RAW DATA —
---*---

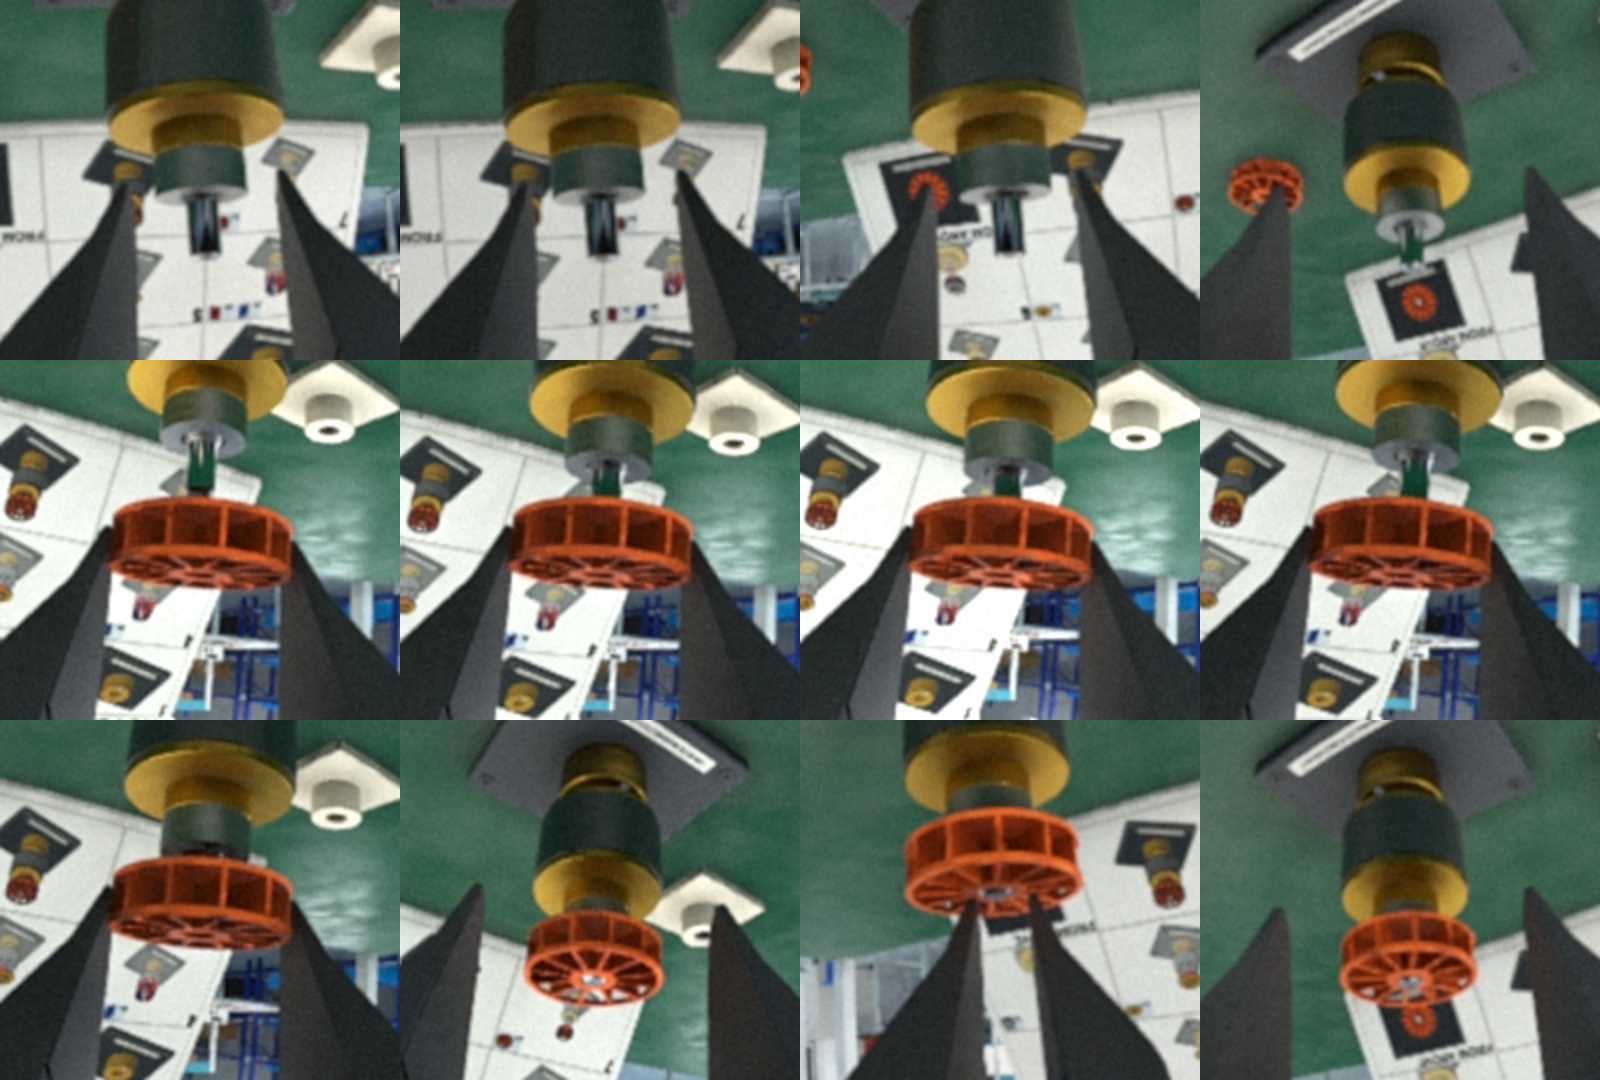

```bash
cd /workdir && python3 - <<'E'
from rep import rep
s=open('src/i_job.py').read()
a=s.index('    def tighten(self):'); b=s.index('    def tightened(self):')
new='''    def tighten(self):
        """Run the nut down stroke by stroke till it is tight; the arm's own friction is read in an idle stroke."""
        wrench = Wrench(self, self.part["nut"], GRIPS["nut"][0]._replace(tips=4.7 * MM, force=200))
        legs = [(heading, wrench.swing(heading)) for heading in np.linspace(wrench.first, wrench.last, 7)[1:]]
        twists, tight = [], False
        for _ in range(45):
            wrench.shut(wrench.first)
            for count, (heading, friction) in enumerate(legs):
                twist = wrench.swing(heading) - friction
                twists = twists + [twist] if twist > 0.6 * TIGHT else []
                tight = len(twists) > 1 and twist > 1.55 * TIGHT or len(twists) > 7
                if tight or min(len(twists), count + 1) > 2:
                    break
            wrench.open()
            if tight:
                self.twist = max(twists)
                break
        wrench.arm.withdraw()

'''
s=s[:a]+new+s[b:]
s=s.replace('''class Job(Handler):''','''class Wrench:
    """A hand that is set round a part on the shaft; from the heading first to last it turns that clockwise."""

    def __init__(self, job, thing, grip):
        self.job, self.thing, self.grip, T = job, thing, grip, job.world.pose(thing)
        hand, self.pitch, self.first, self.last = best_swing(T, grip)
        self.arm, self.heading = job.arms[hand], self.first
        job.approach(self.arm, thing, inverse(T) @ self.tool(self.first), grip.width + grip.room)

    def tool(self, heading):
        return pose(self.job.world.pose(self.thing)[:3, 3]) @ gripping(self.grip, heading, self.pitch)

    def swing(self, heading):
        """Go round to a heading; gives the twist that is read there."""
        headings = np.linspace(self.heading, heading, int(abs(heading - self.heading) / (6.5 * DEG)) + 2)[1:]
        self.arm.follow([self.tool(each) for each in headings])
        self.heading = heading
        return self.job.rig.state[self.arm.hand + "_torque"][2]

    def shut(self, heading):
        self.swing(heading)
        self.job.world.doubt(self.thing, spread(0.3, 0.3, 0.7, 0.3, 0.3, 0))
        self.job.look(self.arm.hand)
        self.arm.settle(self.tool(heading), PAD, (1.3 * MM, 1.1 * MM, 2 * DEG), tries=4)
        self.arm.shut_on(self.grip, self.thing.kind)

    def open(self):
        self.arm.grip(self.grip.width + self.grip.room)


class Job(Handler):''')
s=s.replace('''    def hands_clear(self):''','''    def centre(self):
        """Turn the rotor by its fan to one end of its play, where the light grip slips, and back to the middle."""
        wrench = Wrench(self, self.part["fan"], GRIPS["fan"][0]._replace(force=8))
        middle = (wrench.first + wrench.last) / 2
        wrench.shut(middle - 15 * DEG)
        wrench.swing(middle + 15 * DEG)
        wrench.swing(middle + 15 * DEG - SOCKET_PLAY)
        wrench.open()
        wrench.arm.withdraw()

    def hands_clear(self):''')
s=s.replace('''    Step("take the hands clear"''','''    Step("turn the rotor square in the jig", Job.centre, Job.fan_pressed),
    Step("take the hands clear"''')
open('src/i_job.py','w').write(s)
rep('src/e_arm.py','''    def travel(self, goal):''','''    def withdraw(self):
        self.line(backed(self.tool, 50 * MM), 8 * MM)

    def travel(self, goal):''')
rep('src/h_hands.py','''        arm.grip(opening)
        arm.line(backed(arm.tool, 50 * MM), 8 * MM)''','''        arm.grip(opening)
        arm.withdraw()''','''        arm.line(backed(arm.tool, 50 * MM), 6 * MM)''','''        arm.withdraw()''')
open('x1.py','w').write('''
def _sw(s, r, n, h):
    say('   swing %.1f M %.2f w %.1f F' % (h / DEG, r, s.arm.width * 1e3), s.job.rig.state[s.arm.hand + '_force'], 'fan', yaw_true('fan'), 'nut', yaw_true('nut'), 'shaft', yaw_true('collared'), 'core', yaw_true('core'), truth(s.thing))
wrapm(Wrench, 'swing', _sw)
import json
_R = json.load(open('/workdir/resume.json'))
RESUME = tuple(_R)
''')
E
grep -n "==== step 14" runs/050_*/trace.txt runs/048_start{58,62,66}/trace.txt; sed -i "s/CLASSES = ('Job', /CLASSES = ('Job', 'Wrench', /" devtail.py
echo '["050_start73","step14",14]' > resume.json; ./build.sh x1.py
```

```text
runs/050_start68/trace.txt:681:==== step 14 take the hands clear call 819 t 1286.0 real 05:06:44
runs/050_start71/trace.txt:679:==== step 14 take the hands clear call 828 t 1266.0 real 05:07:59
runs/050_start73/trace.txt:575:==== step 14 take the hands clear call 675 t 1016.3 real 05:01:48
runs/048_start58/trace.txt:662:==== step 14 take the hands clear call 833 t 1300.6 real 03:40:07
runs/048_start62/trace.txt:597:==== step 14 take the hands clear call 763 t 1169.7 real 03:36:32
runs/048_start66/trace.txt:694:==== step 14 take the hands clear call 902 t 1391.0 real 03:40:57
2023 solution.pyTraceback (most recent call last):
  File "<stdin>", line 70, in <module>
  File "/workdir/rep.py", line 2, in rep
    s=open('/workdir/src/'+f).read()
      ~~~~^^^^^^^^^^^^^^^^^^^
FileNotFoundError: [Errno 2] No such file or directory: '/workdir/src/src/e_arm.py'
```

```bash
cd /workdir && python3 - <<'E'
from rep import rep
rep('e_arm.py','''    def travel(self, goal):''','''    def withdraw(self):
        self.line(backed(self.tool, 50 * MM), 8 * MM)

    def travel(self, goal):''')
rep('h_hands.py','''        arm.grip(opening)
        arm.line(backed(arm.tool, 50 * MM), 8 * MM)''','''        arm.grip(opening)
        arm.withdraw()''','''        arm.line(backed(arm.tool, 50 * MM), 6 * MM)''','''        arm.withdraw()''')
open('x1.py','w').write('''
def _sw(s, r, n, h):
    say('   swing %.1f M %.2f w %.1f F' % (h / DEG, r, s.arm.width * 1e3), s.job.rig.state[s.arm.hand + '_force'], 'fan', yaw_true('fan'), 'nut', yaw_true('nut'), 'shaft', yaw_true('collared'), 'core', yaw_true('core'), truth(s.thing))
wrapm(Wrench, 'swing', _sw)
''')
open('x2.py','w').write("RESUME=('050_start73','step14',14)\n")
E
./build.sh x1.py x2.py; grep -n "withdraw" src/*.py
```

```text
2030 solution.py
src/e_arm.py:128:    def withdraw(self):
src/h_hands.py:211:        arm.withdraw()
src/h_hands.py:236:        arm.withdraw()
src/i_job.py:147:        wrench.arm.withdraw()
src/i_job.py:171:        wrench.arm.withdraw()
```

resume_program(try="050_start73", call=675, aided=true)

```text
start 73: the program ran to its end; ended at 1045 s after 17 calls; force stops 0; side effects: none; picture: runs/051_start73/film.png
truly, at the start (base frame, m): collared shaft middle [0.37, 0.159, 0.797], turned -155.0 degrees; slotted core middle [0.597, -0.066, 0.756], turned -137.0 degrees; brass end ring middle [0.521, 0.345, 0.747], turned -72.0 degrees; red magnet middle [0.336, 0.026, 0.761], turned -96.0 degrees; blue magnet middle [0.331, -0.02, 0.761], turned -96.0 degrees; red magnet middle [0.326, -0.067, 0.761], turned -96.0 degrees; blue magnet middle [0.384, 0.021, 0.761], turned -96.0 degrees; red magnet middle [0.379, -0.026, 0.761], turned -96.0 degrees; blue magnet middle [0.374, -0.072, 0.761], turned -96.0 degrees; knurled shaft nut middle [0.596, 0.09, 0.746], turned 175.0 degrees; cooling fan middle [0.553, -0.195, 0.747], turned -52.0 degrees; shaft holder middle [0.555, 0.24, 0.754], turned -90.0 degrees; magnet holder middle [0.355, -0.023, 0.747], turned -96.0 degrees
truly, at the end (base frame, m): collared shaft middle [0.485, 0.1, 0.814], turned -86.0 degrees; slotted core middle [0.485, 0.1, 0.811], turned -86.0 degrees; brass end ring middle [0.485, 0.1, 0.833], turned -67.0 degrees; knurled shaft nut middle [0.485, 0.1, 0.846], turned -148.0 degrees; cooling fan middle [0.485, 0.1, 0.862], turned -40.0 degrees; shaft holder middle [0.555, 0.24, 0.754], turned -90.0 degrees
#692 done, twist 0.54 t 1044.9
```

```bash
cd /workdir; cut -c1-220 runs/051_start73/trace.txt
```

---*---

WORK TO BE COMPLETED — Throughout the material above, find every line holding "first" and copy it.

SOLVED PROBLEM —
        legs = [(heading, wrench.swing(heading)) for heading in np.linspace(wrench.first, wrench.last, 7)[1:]]
            wrench.shut(wrench.first)
    """A hand that is set round a part on the shaft; from the heading first to last it turns that clockwise."""
        hand, self.pitch, self.first, self.last = best_swing(T, grip)
        self.arm, self.heading = job.arms[hand], self.first
        job.approach(self.arm, thing, inverse(T) @ self.tool(self.first), grip.width + grip.room)
        middle = (wrench.first + wrench.last) / 2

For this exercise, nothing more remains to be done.